Pagi ini, adalah hari dimana dua program studi dari suatu universitas bergabung dalam satu kuliah lapangan. Ya, program studi tersebut merupakan dua program studi yang terkenal dari universitas ini, Sistem Kesehatan Masyarakat dan Ilmu Kelautan. Hal ini sudah terjadi lama semenjak kedua program studi ini lahir di universitas ini, karena SKM dan Ilmu Kelautan memiliki suatu kesamaan pengajaran, yaitu kelestarian lingkungan, dan hal ini terkadang membuat SKM dan Ilmu Kelautan mengadakan Kuliah Lapangan bersama.

Tia sudah menyiapkan semua peralatannya untuk Kuliah Lapangan hari ini, mulai dari alat tes pH air, alat kadar toksin dalam air, alat kandungan udara, dan lain sebagainya.

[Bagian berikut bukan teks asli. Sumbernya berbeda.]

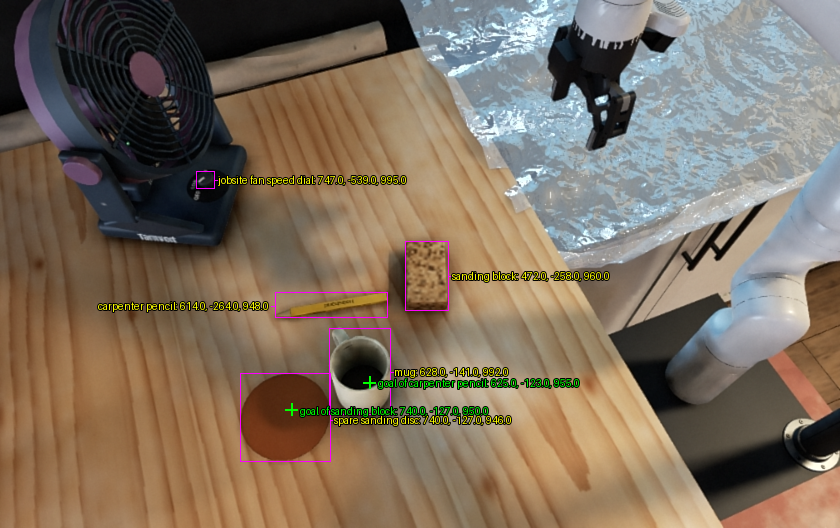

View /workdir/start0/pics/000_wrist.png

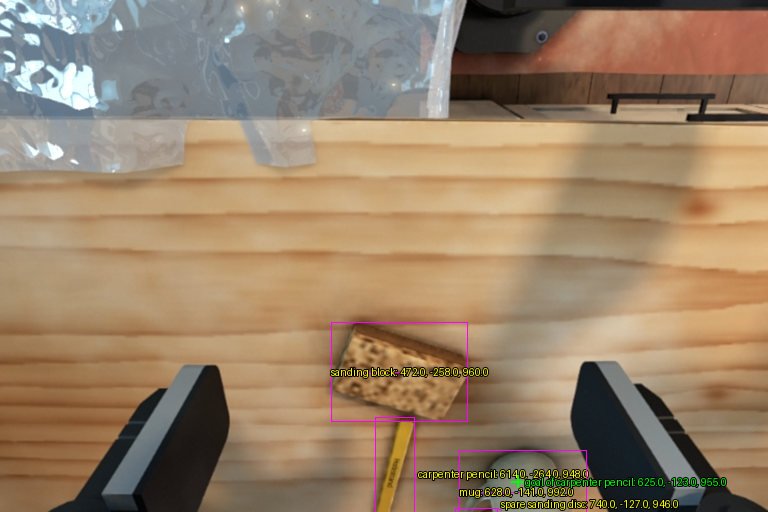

Hari ini, mahasiswa Sistem Kesehatan Masyarakat telah melakukan perjanjian untuk berkumpul dengan mahasiswa Ilmu Kelautan di depan gerbang universitas. Dengan semangat Tia menuruni tangga dan menghampiri ibunya yang sedang duduk membaca Koran di ruang makan.

“Ma, hari ini Tia mau KP. Pulangnya Senin kali ma. Tia pergi ya..”

Kata Tia seraya menyambar dua potong roti tawar yang telah dioleskan selai oleh Mbok Niken dan segelas susu coklat hangat. Lalu Mama Tia segera menutup korannya dan menghampiri putrinya tercinta dan mencium keningnya,

“Hati-hati ya nak. Jangan macem-macem lho. Kalo ada apa-apa telepon Mama atau Papa ya..”

Lalu Tia hanya melempar senyum sebagai tanda ia mengerti akan wejangan Mamanya tersebut dan melambaikan tangan. Dengan berlari kecil, Tia langsung masuk ke mobil Nissan X-Trail dan melaju cepat ke kampusnya yang tercinta.

Sesampainya disana, ia langsung bertemu dengan Wiwin, sahabat karibnya yang dikenalnya sejak masuk universitas ini. Sejenak ia terdiam dan melayangkan pandangan ke arah rombongan mahasiswa Ilmu Kelautan. Ia ingin mengecek apa semua telah lengkap dan siap untuk berangkat ke daerah penelitian. Setelah mengabsen satu persatu mahasiswa Sistem Kesehatan Masyarakat seangkatannya, ia lalu memberikan absennya ke dosen pembimbingnya. Sekilas ia melihat bahwa Hansel ada di barisan mahasiswa Ilmu Kelautan. Tampak bahwa mahasiswa berperawakan tinggi, rambut cepak tentara dan kulit kuning langsat tersebut tengah melihat Tia kembali sambil melempar senyumnya ke arah Tia.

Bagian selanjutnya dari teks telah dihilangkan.